Personal information
- Nationality: British
- Born: 18 May 1986 (age 40) Rochdale, Greater Manchester, England
- Height: 5 ft 6+1⁄2 in (169 cm)
- Weight: Super-bantamweight; Featherweight;

Boxing career
- Stance: Orthodox

Boxing record
- Total fights: 36
- Wins: 29
- Win by KO: 13
- Losses: 5
- Draws: 2

= Ryan Walsh =

English boxer (born 1986)

Ryan Walsh (born 18 May 1986) is an English professional boxer.

== Personal life ==
Ryan's twin brother Liam and older brother Michael are also professional boxers, and in 2015 Ryan and Liam became the first twins to hold British titles at the same time.

==Professional career==
Raised in Rochdale and based in Cromer, Norfolk, Walsh made his professional debut on 2 February 2008 with a first-round knockout of Riaz Durgahed.
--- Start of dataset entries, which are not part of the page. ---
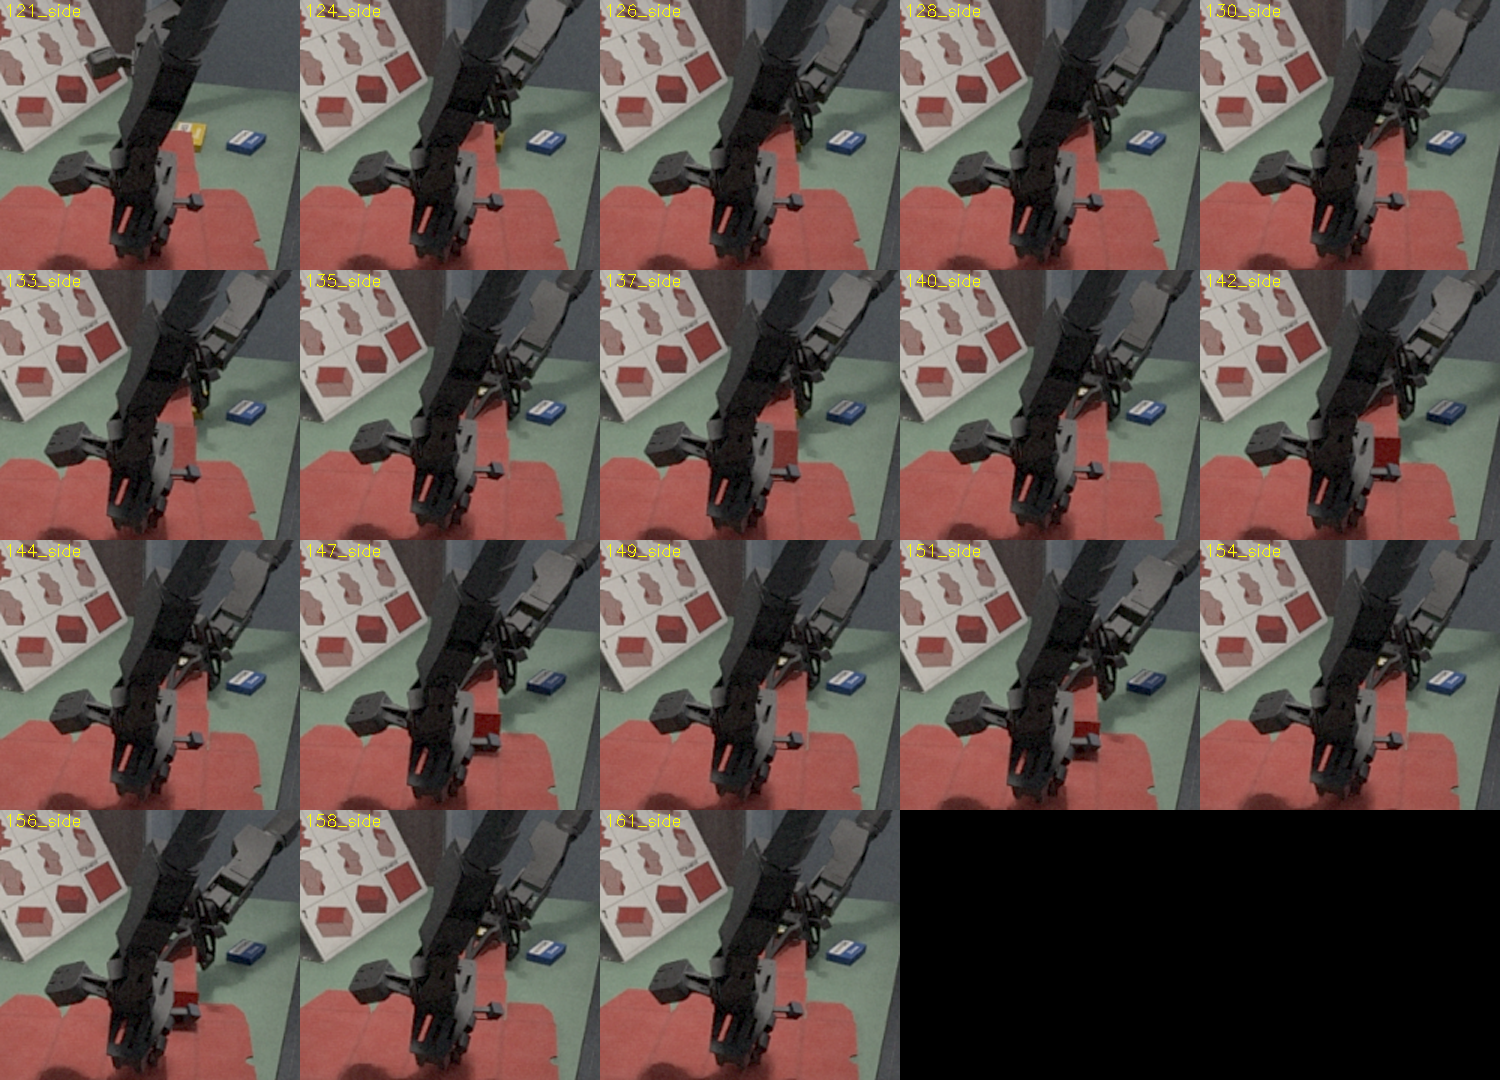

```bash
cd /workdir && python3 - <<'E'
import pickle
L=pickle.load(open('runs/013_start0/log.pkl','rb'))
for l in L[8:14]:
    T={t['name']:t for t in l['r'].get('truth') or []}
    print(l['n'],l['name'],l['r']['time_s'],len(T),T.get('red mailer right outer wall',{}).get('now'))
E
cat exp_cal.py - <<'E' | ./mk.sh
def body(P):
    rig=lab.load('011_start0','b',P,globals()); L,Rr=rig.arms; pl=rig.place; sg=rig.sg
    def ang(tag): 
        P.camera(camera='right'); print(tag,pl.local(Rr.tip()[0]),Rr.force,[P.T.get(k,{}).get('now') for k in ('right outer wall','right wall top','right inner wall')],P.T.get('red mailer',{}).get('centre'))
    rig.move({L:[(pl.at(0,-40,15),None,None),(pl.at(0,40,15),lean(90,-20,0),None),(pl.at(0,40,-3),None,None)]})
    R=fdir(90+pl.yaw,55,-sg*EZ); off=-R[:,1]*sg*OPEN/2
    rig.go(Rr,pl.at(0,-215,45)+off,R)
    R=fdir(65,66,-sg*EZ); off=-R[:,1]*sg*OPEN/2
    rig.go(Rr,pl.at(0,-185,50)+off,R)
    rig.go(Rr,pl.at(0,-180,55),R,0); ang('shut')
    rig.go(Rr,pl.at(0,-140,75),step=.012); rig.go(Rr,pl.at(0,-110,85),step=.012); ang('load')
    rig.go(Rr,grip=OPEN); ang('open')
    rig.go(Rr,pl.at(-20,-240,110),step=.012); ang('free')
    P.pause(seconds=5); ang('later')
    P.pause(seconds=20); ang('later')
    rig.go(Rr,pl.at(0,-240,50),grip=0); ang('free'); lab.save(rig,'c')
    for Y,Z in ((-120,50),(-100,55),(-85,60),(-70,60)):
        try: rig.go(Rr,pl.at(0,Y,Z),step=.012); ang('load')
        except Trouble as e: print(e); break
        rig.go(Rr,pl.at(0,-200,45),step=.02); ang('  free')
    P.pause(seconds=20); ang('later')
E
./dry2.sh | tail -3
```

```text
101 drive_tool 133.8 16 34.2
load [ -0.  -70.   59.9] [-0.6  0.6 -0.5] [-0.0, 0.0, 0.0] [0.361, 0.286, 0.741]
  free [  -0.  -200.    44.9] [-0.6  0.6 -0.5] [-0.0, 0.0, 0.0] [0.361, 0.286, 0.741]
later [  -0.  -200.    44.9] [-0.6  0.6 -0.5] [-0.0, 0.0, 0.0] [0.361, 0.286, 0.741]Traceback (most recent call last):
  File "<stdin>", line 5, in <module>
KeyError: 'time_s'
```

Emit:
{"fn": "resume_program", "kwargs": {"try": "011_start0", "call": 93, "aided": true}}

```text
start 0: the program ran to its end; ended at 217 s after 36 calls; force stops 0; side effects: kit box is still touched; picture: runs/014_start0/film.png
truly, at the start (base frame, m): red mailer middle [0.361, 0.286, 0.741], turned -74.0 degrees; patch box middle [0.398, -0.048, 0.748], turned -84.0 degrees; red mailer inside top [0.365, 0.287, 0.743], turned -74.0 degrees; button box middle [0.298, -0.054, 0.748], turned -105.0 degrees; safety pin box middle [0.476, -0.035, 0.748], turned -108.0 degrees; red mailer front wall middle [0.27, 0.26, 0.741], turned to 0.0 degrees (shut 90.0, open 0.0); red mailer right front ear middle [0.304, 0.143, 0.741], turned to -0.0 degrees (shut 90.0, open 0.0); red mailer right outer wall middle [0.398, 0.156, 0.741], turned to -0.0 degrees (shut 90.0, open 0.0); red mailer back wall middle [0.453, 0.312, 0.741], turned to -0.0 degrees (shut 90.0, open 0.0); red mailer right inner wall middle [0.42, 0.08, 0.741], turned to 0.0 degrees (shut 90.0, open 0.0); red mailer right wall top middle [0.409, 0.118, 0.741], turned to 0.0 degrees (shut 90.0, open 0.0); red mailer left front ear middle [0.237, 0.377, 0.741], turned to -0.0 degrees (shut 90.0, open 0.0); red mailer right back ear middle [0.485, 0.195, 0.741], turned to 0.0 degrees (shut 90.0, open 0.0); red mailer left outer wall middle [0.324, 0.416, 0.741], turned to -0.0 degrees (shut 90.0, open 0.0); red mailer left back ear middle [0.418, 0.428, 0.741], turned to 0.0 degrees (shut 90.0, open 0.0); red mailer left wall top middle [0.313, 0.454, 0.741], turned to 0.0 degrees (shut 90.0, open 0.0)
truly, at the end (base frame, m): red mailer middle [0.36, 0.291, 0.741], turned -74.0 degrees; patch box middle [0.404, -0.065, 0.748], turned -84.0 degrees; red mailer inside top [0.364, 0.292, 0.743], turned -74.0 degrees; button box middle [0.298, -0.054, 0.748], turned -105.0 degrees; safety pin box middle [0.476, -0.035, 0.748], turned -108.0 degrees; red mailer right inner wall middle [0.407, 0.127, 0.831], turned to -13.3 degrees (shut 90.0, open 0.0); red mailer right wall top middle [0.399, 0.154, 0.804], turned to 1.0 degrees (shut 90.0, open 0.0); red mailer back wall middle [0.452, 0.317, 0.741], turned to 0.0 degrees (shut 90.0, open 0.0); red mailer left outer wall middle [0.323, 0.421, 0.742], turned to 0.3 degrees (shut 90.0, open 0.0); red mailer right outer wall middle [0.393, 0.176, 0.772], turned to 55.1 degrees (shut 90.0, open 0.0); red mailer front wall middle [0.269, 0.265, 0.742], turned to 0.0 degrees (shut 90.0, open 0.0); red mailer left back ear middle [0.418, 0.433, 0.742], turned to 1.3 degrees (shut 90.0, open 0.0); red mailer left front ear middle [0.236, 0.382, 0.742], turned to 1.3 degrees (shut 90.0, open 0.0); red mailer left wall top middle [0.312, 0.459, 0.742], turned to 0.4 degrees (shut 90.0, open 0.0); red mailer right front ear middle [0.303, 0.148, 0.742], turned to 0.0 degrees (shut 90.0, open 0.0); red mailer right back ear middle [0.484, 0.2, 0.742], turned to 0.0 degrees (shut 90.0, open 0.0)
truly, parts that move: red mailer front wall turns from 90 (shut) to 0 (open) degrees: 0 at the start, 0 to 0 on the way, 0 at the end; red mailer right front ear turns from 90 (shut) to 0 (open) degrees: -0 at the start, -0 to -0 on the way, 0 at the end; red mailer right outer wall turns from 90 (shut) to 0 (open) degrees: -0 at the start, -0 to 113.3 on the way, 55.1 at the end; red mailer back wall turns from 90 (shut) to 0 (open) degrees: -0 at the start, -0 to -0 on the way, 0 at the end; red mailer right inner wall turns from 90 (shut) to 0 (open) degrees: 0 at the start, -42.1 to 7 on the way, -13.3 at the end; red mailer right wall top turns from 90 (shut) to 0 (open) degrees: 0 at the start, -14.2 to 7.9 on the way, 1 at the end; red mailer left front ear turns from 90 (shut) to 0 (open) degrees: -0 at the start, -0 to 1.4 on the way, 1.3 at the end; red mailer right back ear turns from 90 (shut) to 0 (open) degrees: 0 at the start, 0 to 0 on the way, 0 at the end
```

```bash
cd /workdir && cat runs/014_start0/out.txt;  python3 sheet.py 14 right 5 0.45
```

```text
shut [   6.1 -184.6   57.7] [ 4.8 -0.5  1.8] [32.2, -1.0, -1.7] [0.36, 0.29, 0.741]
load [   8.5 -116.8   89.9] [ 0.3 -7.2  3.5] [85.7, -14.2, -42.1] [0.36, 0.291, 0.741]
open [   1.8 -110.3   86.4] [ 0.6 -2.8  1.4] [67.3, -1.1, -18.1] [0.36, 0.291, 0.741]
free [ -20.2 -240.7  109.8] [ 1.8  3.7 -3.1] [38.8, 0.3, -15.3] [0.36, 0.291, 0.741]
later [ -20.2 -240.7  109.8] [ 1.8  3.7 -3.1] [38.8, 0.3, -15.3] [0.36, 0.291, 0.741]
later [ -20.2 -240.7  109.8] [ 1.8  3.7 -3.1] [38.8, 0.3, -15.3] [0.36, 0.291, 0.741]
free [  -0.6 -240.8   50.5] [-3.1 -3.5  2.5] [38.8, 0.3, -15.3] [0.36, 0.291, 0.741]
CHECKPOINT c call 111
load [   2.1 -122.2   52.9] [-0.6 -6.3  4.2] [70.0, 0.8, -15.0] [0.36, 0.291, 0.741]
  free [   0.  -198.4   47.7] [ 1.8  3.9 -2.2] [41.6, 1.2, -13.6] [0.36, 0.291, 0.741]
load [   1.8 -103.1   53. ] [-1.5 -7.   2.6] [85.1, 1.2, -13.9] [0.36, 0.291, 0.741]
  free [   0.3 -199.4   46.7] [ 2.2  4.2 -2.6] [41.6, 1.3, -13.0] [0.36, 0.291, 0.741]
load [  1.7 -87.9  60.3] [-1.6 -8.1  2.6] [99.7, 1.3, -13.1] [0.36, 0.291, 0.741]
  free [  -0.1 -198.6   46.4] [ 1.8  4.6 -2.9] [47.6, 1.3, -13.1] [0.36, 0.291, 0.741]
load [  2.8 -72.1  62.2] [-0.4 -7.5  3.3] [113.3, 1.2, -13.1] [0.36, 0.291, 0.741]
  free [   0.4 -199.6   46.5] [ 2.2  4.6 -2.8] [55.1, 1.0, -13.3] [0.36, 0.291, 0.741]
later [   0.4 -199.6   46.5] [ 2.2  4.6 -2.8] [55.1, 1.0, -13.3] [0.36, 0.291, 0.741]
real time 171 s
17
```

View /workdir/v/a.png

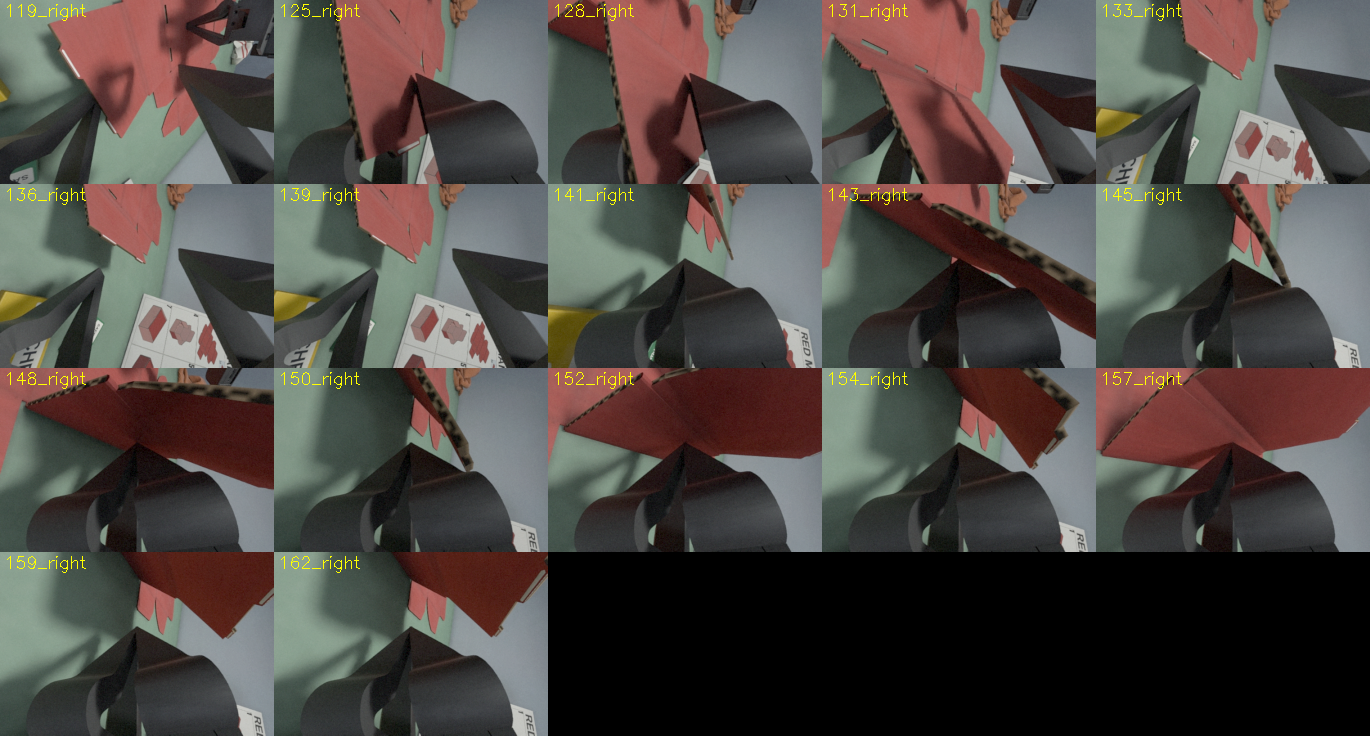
By April 2011 he had won his first twelve fights, and on 21 October scored a unanimous decision (UD) over Liam Richards to win the English super-bantamweight title.

In October 2013, Walsh challenged Lee Selby for the British and Commonwealth featherweight titles. The fight went the full twelve-round distance, with Selby winning a clear UD to hand Walsh his first loss. Two years later, on 26 September 2015, Walsh faced Samir Mouneimne for the now-vacant British featherweight title. The fight went the distance, with Walsh scoring a split decision to become British champion.

Walsh was set to make his first defence of the title in January 2016 against Ryan Doyle, but instead faced the undefeated Darren Traynor, stopping the challenger in five rounds.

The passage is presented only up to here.